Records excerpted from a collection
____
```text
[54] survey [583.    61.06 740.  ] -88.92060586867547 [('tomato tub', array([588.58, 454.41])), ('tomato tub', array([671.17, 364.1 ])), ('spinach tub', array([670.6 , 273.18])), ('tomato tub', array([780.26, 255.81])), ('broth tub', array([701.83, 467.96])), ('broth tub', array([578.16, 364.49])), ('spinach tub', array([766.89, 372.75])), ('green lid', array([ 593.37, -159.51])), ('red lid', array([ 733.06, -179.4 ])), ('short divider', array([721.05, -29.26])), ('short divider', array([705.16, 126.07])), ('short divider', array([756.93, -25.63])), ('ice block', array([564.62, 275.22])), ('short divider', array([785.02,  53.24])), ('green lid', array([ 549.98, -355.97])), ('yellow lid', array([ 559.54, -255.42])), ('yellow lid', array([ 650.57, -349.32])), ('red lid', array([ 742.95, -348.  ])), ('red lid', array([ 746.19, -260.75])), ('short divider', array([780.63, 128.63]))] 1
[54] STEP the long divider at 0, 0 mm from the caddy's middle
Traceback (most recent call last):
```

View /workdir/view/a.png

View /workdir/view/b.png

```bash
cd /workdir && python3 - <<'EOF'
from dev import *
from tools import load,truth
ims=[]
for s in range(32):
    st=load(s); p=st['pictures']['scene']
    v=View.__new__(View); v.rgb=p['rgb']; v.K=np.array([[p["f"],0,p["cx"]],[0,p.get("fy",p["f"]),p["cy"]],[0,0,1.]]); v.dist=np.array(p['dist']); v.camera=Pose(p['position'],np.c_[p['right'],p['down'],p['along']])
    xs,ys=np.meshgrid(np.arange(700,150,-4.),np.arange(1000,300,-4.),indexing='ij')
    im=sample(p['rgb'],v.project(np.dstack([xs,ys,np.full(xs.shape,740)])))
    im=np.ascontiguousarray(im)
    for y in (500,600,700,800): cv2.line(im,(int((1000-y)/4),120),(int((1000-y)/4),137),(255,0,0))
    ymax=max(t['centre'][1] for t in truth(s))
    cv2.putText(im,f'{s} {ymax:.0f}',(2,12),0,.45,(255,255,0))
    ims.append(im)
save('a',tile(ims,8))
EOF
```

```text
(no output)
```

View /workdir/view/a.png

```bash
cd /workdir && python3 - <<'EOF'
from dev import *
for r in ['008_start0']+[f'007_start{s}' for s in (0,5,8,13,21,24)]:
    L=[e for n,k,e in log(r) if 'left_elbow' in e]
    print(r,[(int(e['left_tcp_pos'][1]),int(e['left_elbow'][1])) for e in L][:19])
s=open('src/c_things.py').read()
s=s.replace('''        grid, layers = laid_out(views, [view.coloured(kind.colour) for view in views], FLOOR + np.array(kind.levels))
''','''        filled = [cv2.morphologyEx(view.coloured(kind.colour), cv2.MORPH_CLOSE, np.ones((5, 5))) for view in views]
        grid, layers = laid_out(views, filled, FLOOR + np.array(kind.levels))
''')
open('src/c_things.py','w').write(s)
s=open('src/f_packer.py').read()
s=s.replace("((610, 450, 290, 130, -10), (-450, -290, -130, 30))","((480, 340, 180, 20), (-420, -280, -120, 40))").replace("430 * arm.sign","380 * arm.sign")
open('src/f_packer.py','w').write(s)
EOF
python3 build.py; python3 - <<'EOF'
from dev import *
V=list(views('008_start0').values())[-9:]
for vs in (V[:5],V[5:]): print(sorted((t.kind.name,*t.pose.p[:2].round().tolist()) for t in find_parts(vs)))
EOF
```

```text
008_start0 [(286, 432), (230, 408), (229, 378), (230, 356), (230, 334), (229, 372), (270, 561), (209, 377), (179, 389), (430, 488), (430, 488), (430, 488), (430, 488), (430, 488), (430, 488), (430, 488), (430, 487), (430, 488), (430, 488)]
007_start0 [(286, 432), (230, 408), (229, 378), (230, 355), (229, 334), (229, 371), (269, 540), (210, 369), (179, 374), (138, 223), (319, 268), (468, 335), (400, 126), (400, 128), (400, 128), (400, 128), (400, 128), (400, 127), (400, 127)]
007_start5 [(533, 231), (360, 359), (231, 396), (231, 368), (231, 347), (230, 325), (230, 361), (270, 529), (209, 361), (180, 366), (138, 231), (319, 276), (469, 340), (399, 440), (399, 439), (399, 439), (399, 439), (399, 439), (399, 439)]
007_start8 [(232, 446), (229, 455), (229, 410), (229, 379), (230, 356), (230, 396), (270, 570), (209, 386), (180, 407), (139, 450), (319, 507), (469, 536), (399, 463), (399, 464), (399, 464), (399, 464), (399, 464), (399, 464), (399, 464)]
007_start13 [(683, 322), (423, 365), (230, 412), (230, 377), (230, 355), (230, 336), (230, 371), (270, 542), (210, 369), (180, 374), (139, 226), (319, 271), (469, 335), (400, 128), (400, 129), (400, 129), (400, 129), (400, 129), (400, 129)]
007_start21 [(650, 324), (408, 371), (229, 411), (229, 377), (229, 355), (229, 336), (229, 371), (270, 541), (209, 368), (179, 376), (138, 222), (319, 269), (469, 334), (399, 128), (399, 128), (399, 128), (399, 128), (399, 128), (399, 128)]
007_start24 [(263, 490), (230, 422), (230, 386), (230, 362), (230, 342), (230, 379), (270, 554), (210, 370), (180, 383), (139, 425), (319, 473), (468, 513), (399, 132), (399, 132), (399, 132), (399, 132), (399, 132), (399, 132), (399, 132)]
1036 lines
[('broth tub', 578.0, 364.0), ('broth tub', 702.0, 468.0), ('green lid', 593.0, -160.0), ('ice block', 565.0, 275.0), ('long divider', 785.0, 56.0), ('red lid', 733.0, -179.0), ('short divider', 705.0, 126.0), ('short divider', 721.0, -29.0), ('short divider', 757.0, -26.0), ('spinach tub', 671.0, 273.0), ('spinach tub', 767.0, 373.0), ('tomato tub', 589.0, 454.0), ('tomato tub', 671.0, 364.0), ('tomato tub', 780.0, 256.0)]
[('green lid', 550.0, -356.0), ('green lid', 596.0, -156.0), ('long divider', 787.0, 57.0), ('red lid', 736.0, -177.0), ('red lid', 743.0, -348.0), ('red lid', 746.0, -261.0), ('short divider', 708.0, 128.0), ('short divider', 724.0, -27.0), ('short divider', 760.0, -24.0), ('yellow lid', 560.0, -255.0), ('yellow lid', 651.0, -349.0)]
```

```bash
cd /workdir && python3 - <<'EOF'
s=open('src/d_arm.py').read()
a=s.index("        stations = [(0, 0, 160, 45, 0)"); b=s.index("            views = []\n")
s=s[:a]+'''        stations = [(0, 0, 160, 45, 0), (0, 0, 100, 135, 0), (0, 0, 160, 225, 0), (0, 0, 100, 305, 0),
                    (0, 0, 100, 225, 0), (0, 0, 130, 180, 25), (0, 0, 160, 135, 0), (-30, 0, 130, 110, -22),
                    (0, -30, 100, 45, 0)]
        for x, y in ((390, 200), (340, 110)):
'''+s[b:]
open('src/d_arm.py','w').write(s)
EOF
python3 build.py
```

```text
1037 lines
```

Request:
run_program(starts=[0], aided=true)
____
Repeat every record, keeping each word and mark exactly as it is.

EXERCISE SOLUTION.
```text
[54] survey [583.    61.06 740.  ] -88.92060586867547 [('tomato tub', array([588.58, 454.41])), ('tomato tub', array([671.17, 364.1 ])), ('spinach tub', array([670.6 , 273.18])), ('tomato tub', array([780.26, 255.81])), ('broth tub', array([701.83, 467.96])), ('broth tub', array([578.16, 364.49])), ('spinach tub', array([766.89, 372.75])), ('green lid', array([ 593.37, -159.51])), ('red lid', array([ 733.06, -179.4 ])), ('short divider', array([721.05, -29.26])), ('short divider', array([705.16, 126.07])), ('short divider', array([756.93, -25.63])), ('ice block', array([564.62, 275.22])), ('short divider', array([785.02,  53.24])), ('green lid', array([ 549.98, -355.97])), ('yellow lid', array([ 559.54, -255.42])), ('yellow lid', array([ 650.57, -349.32])), ('red lid', array([ 742.95, -348.  ])), ('red lid', array([ 746.19, -260.75])), ('short divider', array([780.63, 128.63]))] 1
[54] STEP the long divider at 0, 0 mm from the caddy's middle
Traceback (most recent call last):
```

View /workdir/view/a.png

View /workdir/view/b.png

```bash
cd /workdir && python3 - <<'EOF'
from dev import *
from tools import load,truth
ims=[]
for s in range(32):
    st=load(s); p=st['pictures']['scene']
    v=View.__new__(View); v.rgb=p['rgb']; v.K=np.array([[p["f"],0,p["cx"]],[0,p.get("fy",p["f"]),p["cy"]],[0,0,1.]]); v.dist=np.array(p['dist']); v.camera=Pose(p['position'],np.c_[p['right'],p['down'],p['along']])
    xs,ys=np.meshgrid(np.arange(700,150,-4.),np.arange(1000,300,-4.),indexing='ij')
    im=sample(p['rgb'],v.project(np.dstack([xs,ys,np.full(xs.shape,740)])))
    im=np.ascontiguousarray(im)
    for y in (500,600,700,800): cv2.line(im,(int((1000-y)/4),120),(int((1000-y)/4),137),(255,0,0))
    ymax=max(t['centre'][1] for t in truth(s))
    cv2.putText(im,f'{s} {ymax:.0f}',(2,12),0,.45,(255,255,0))
    ims.append(im)
save('a',tile(ims,8))
EOF
```

```text
(no output)
```

View /workdir/view/a.png

```bash
cd /workdir && python3 - <<'EOF'
from dev import *
for r in ['008_start0']+[f'007_start{s}' for s in (0,5,8,13,21,24)]:
    L=[e for n,k,e in log(r) if 'left_elbow' in e]
    print(r,[(int(e['left_tcp_pos'][1]),int(e['left_elbow'][1])) for e in L][:19])
s=open('src/c_things.py').read()
s=s.replace('''        grid, layers = laid_out(views, [view.coloured(kind.colour) for view in views], FLOOR + np.array(kind.levels))
''','''        filled = [cv2.morphologyEx(view.coloured(kind.colour), cv2.MORPH_CLOSE, np.ones((5, 5))) for view in views]
        grid, layers = laid_out(views, filled, FLOOR + np.array(kind.levels))
''')
open('src/c_things.py','w').write(s)
s=open('src/f_packer.py').read()
s=s.replace("((610, 450, 290, 130, -10), (-450, -290, -130, 30))","((480, 340, 180, 20), (-420, -280, -120, 40))").replace("430 * arm.sign","380 * arm.sign")
open('src/f_packer.py','w').write(s)
EOF
python3 build.py; python3 - <<'EOF'
from dev import *
V=list(views('008_start0').values())[-9:]
for vs in (V[:5],V[5:]): print(sorted((t.kind.name,*t.pose.p[:2].round().tolist()) for t in find_parts(vs)))
EOF
```

```text
008_start0 [(286, 432), (230, 408), (229, 378), (230, 356), (230, 334), (229, 372), (270, 561), (209, 377), (179, 389), (430, 488), (430, 488), (430, 488), (430, 488), (430, 488), (430, 488), (430, 488), (430, 487), (430, 488), (430, 488)]
007_start0 [(286, 432), (230, 408), (229, 378), (230, 355), (229, 334), (229, 371), (269, 540), (210, 369), (179, 374), (138, 223), (319, 268), (468, 335), (400, 126), (400, 128), (400, 128), (400, 128), (400, 128), (400, 127), (400, 127)]
007_start5 [(533, 231), (360, 359), (231, 396), (231, 368), (231, 347), (230, 325), (230, 361), (270, 529), (209, 361), (180, 366), (138, 231), (319, 276), (469, 340), (399, 440), (399, 439), (399, 439), (399, 439), (399, 439), (399, 439)]
007_start8 [(232, 446), (229, 455), (229, 410), (229, 379), (230, 356), (230, 396), (270, 570), (209, 386), (180, 407), (139, 450), (319, 507), (469, 536), (399, 463), (399, 464), (399, 464), (399, 464), (399, 464), (399, 464), (399, 464)]
007_start13 [(683, 322), (423, 365), (230, 412), (230, 377), (230, 355), (230, 336), (230, 371), (270, 542), (210, 369), (180, 374), (139, 226), (319, 271), (469, 335), (400, 128), (400, 129), (400, 129), (400, 129), (400, 129), (400, 129)]
007_start21 [(650, 324), (408, 371), (229, 411), (229, 377), (229, 355), (229, 336), (229, 371), (270, 541), (209, 368), (179, 376), (138, 222), (319, 269), (469, 334), (399, 128), (399, 128), (399, 128), (399, 128), (399, 128), (399, 128)]
007_start24 [(263, 490), (230, 422), (230, 386), (230, 362), (230, 342), (230, 379), (270, 554), (210, 370), (180, 383), (139, 425), (319, 473), (468, 513), (399, 132), (399, 132), (399, 132), (399, 132), (399, 132), (399, 132), (399, 132)]
1036 lines
[('broth tub', 578.0, 364.0), ('broth tub', 702.0, 468.0), ('green lid', 593.0, -160.0), ('ice block', 565.0, 275.0), ('long divider', 785.0, 56.0), ('red lid', 733.0, -179.0), ('short divider', 705.0, 126.0), ('short divider', 721.0, -29.0), ('short divider', 757.0, -26.0), ('spinach tub', 671.0, 273.0), ('spinach tub', 767.0, 373.0), ('tomato tub', 589.0, 454.0), ('tomato tub', 671.0, 364.0), ('tomato tub', 780.0, 256.0)]
[('green lid', 550.0, -356.0), ('green lid', 596.0, -156.0), ('long divider', 787.0, 57.0), ('red lid', 736.0, -177.0), ('red lid', 743.0, -348.0), ('red lid', 746.0, -261.0), ('short divider', 708.0, 128.0), ('short divider', 724.0, -27.0), ('short divider', 760.0, -24.0), ('yellow lid', 560.0, -255.0), ('yellow lid', 651.0, -349.0)]
```

```bash
cd /workdir && python3 - <<'EOF'
s=open('src/d_arm.py').read()
a=s.index("        stations = [(0, 0, 160, 45, 0)"); b=s.index("            views = []\n")
s=s[:a]+'''        stations = [(0, 0, 160, 45, 0), (0, 0, 100, 135, 0), (0, 0, 160, 225, 0), (0, 0, 100, 305, 0),
                    (0, 0, 100, 225, 0), (0, 0, 130, 180, 25), (0, 0, 160, 135, 0), (-30, 0, 130, 110, -22),
                    (0, -30, 100, 45, 0)]
        for x, y in ((390, 200), (340, 110)):
'''+s[b:]
open('src/d_arm.py','w').write(s)
EOF
python3 build.py
```

```text
1037 lines
```

Request:
run_program(starts=[0], aided=true)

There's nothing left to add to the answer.